Document Type : ORIGINAL RESEARCH ARTICLE
Authors
- F. Fuentes Gandara 1
- I. Piñeres Ariza 2
- A. Zambrano Arevalo 3
- G. Castellar Ortega 4
- C. Herrera Herrera 1
- S. Castro Muñoz 5
- G. Peluffo Foliaco 5
- J. Pinedo-Hernández 6
1 Department of Natural and Exact Sciences, Universidad de la Costa, Calle 58, Barranquilla, Colombia
2 Department of Physics, Faculty of Basic Sciences, Universidad del Atlántico, Antigua vía Puerto Colombia, Colombia
3 Faculty of Health Sciences, Universidad Libre, Cra 51B #135 -100, Barranquilla, Colombia
4 Faculty of Engineering, Universidad Autónoma del Caribe, Calle 90 #46-112, Barranquilla, Colombia
5 Department of Civil and Environmental, Universidad de la Costa, Calle 58, Barranquilla, Colombia
6 Faculty of Basic Sciences, Department of Chemistry, Universidad de Córdoba, Cra 6 #77-305, Montería, Colombia
Abstract
BACKGROUND AND OBJECTIVES: The textile industry is known to produce large amounts of dyes and other harmful contaminants. This issue is of great importance as it adversely affects both water resources and the well-being of organisms. To address this issue, biochar is frequently used as a sustainable and environmentally friendly material for removing chemical contaminants during wastewater treatment. The aim of this study was to evaluate the viability of utilizing biochar obtained from banana peels as a promising bioadsorbent for reducing environmental pollution caused by direct navy blue dye. The research investigated various factors such as temperature, potential of hydrogen levels, particle size, and concentrations to determine the effectiveness of biochar in dye removal.
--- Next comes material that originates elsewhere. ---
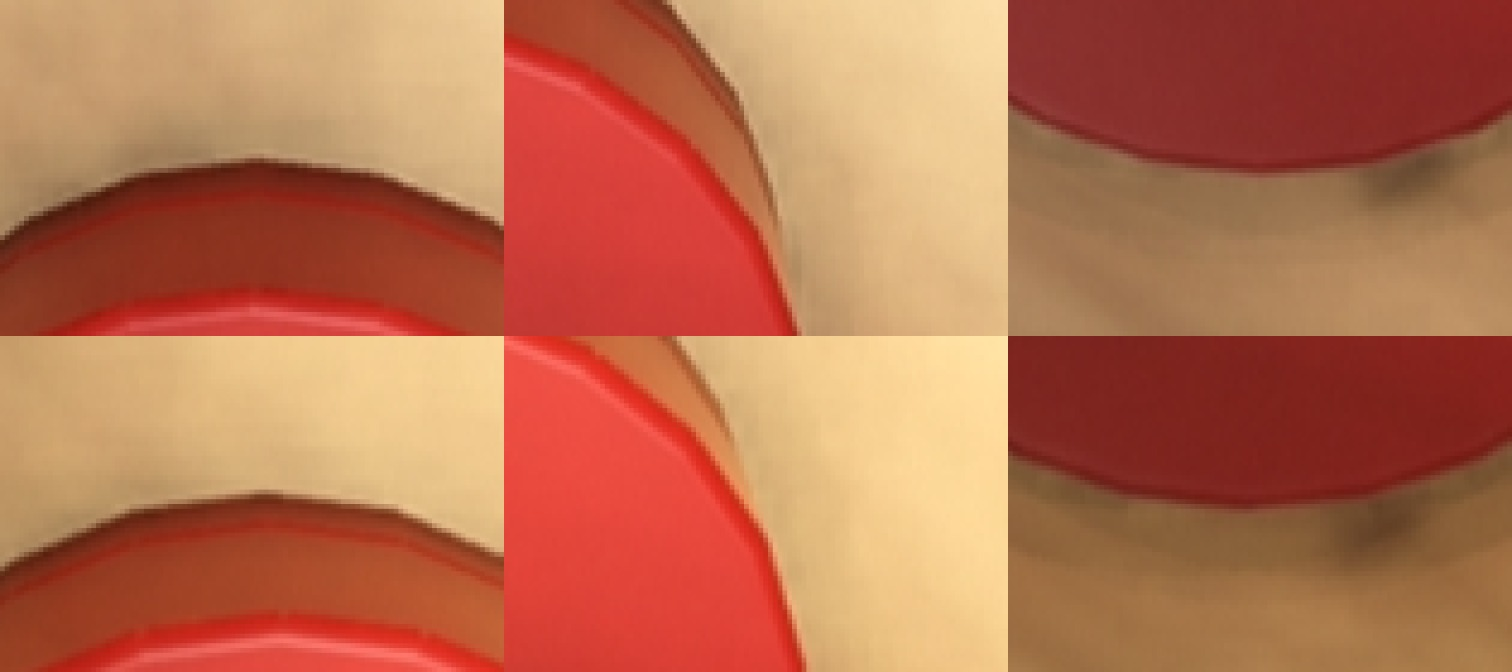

METHODS: The biochar obtained was separated into powdered and granular forms based on particle sizes of 425 and 850 micrometer, respectively. The biochar's textural characteristics were assessed through nitrogen adsorption/desorption isotherms. Fourier transform infrared spectroscopy and the Boehm method were employed to analyze and measure organic functional groups, specifically acidic groups, for identification and quantification purposes. Batch experiments were performed to ascertain the effects of the initial concentration and potential of hydrogen on the adsorption capacity and removal percentage.
FINDINGS: The results indicated that the powdered biochar obtained at 500 degrees Celsius had the higher surface area, with a value of 80.4 square meter per gram. The biochar demonstrated remarkable removal percentages, achieving 97 percent at the lowest concentration and 89 percent at the highest concentration, when the potential of hydrogen was adjusted to a value of 6. The Freundlich model gave the best fit to the experimental data for this biochar and obeyed pseudo second order kinetics, with correlation coefficients of 0.93 and 0.99, respectively.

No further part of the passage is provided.